Personal Statement

Personal Statement

Wednesday, January 12, 2011

Adventures in Party Planning: Big Kid Spy Party

Birthday party themes for big kids, like “presidenting,” are hard (so much so that I am on record that the theme for Connor’s twelfth birthday party will be “Hey, you’re 12!”). Fortunately, Connor arrived at a concept that I could live with (after abandoning his initial “Shaun White Snowboarding” idea): a secret agent party. The genesis of the idea, I think, was a “Spy School” mom/son party that our club put on a couple of years ago. Anyway, it seemed like harmless, easy fun . . . until I faced the twin realities that:

1) The mass-produced spy stuff tends to be pitched to smaller kids. Eleven year-olds don’t care to receive tiny plastic magnifying glasses in their treat bags.  And your typical Groucho glass/nose/mustache combos (the kind that come in multi-packs) are designed for tiny faces.

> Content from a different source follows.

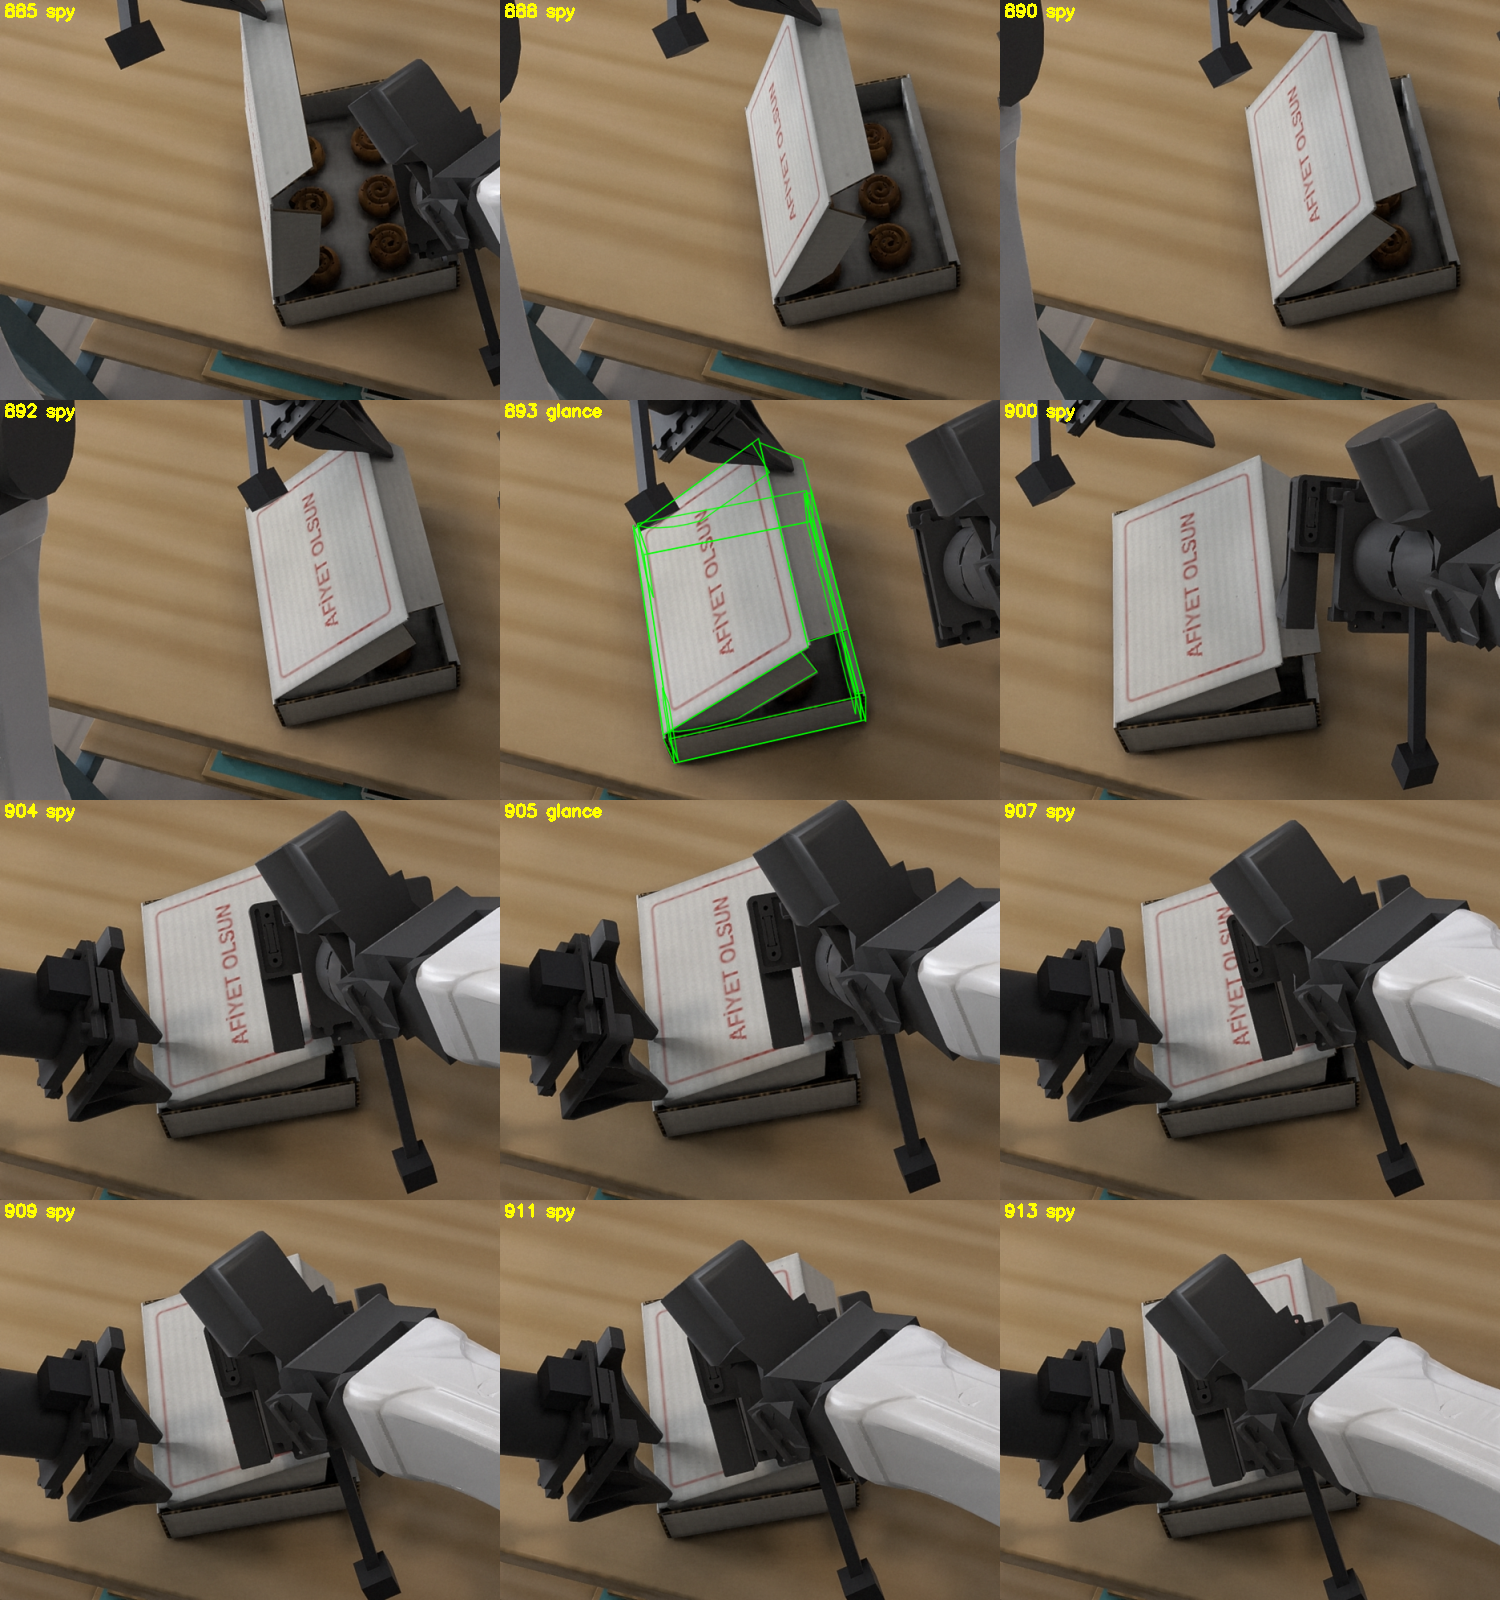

2) The GOOD spy stuff (like disappearing ink that really works) is expensive.  Particularly when you wait too late to order it online.

So I had to get a little creative. Invitation was easy enough – why not go for an old-school, “letters cut out of a magazine” ransom note look?



There is a great ransom note generator tool on the Web at http://ransom.sytes.org that you can utilize to make color ransom notes like the one reproduced above. I had trouble getting it to format properly for printing, though, so ultimately I went with something simpler, but the original plan was to put a color image of the ransom note (adding in party details) inside of the small manila folders, which I made by cutting down larger manila folders. You could print “Confidential” across the front, but I just used whatever rubber stamps I happened to have on my desk at the office.


Invites were sent in small manila envelopes, and the “treat bags” were larger manila envelopes containing word search puzzle books (where the leftover words in each puzzle form riddles – I thought that those were spy-ish). Because I couldn’t find commercial party décor that fit the bill, I ended up printing out a TON of oversized fingerprints, shading them (with crayon) in the colors of the tableware and gift wrap that I ended up selecting, and gluing them to whatever wasn’t moving. The tablecloth, the presents, the treat bags-disguised-as-envelopes . . . . I kind of liked the result – contemporary, and a little more grown-up.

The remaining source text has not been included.